FIG. 3 is a block diagram of a measuring device used for gas detection in the present invention.

[Explanation of symbols]

1 YSZ substrate 2 electrode 3 electrode 4 catalyst layer 5a lead part 6a lead part 5b lead wire 6b lead wire 10 CO gas detection element 11 electric furnace 12 furnace chamber 13 voltmeter 14 CO concentration analyzer 15 H ₂ concentration analyzer 16 recording device 17a Gas cylinder 17b Gas cylinder 17c Gas cylinder 17d Gas cylinder 18 Mass flow controller 19 Flow control unit 20 Test gas mixer 21 Poisonous gas treatment device

Claims (7)

[Claims] _1. A substitutional perovskite complex oxide (A ′ _1-x A ″ _x BO ₃ : where A ′ is a rare earth element and A ″ is formed on the surface of a substrate made of an oxygen ion conductive solid electrolyte.

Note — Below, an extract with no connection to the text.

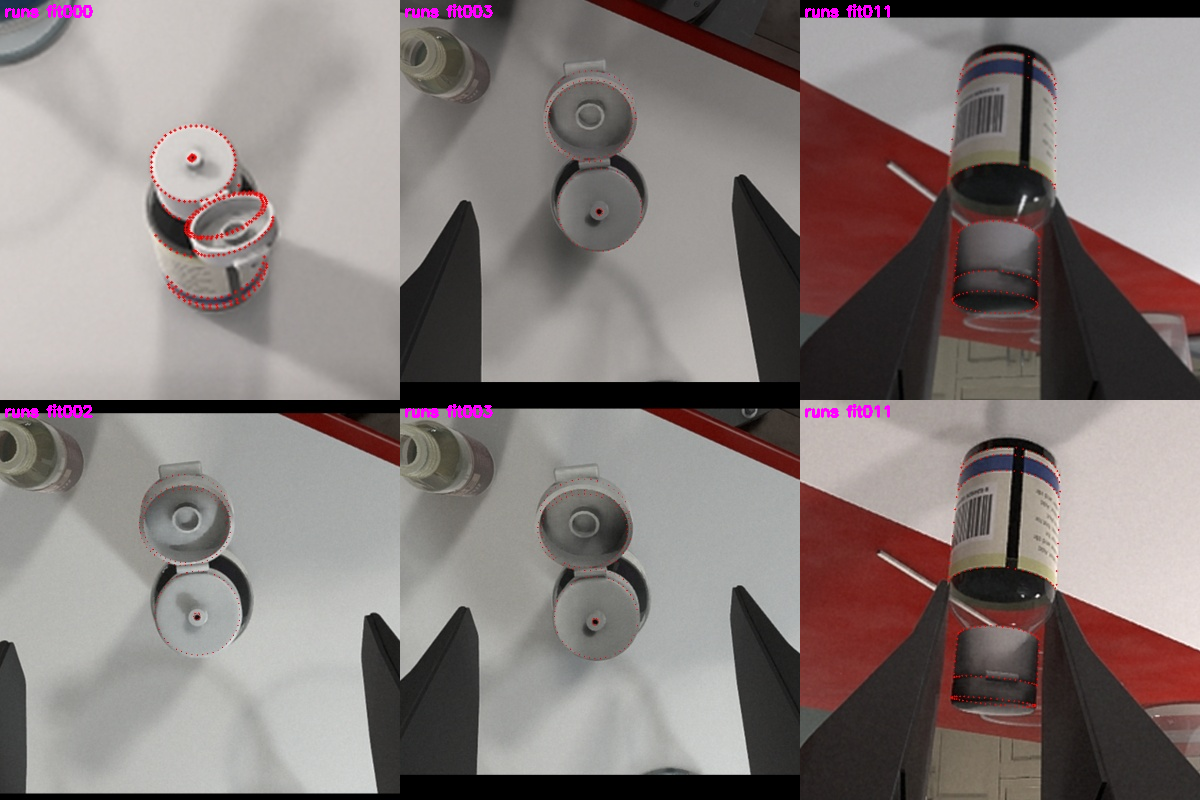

Is an alkaline earth metal element and B is a transition metal element), and a pair of electrodes is formed, and one of the pair of electrodes is covered with an oxidation catalyst. . 2. The carbon monoxide gas sensing element according to claim 1, wherein the pair of electrodes are formed on the same surface of the substrate. 3. The carbon monoxide gas detection element according to claim 1, wherein the pair of electrodes are formed on different surfaces of the substrate, respectively. 4. The oxygen ion conductive solid electrolyte is C
ZrO ₂ , CaO or M ₂ O ₃ stabilized with aO, MgO or M ₂ O ₃ (M is a rare earth element such as Y or La)
(M is a rare earth element such as Gd or La) and CeO ₂ , a mixture of Y ₂ O ₃ , Gd ₂ O ₃ , Nb ₂ O ₅ , WO ₃ and Sr.
Carbon monoxide according to any one of claims 1 to 3, characterized in that it is one selected from the group consisting of O, BaO or a mixture of La ₂ O ₃ and Bi ₂ O _3. Gas detection element. 5. The substitutional perovskite-type composite oxide is a perovskite-type composite oxide (ABO ₃ ) in which rare earth elements such as La, Ce, Pr, and Nd are used as A.
A transition metal element such as V, Cr, Mn, Fe, Co, Ni or Cu is used as B, and a part of A is Ca, Sr,
The carbon monoxide gas detection element according to any one of claims 1 to 3, which is a composite oxide substituted with an alkaline earth metal element such as Ba. 6. The substitution amount by the alkaline earth metal element is less than 50 mol%.
The carbon monoxide gas detection element described in 1. 7. The oxidation catalyst is Mg, Ca, V, C
R, Mn, Fe, Co, Ni or Cu oxide, R
u, Rh, Pt, Pd selected from the group consisting of one or a combination of two or more, and the catalyst carrier is Al ₂ O ₃ , SiO ₂ , TiO ₂ , MgO, SnO.
The carbon monoxide according to any one of claims 1 to 3, which is selected from the group consisting of ₂ , ZrO ₂ , La ₂ O ₃ and CeO ₂ and is composed of one or a combination of two or more thereof. Gas detection element.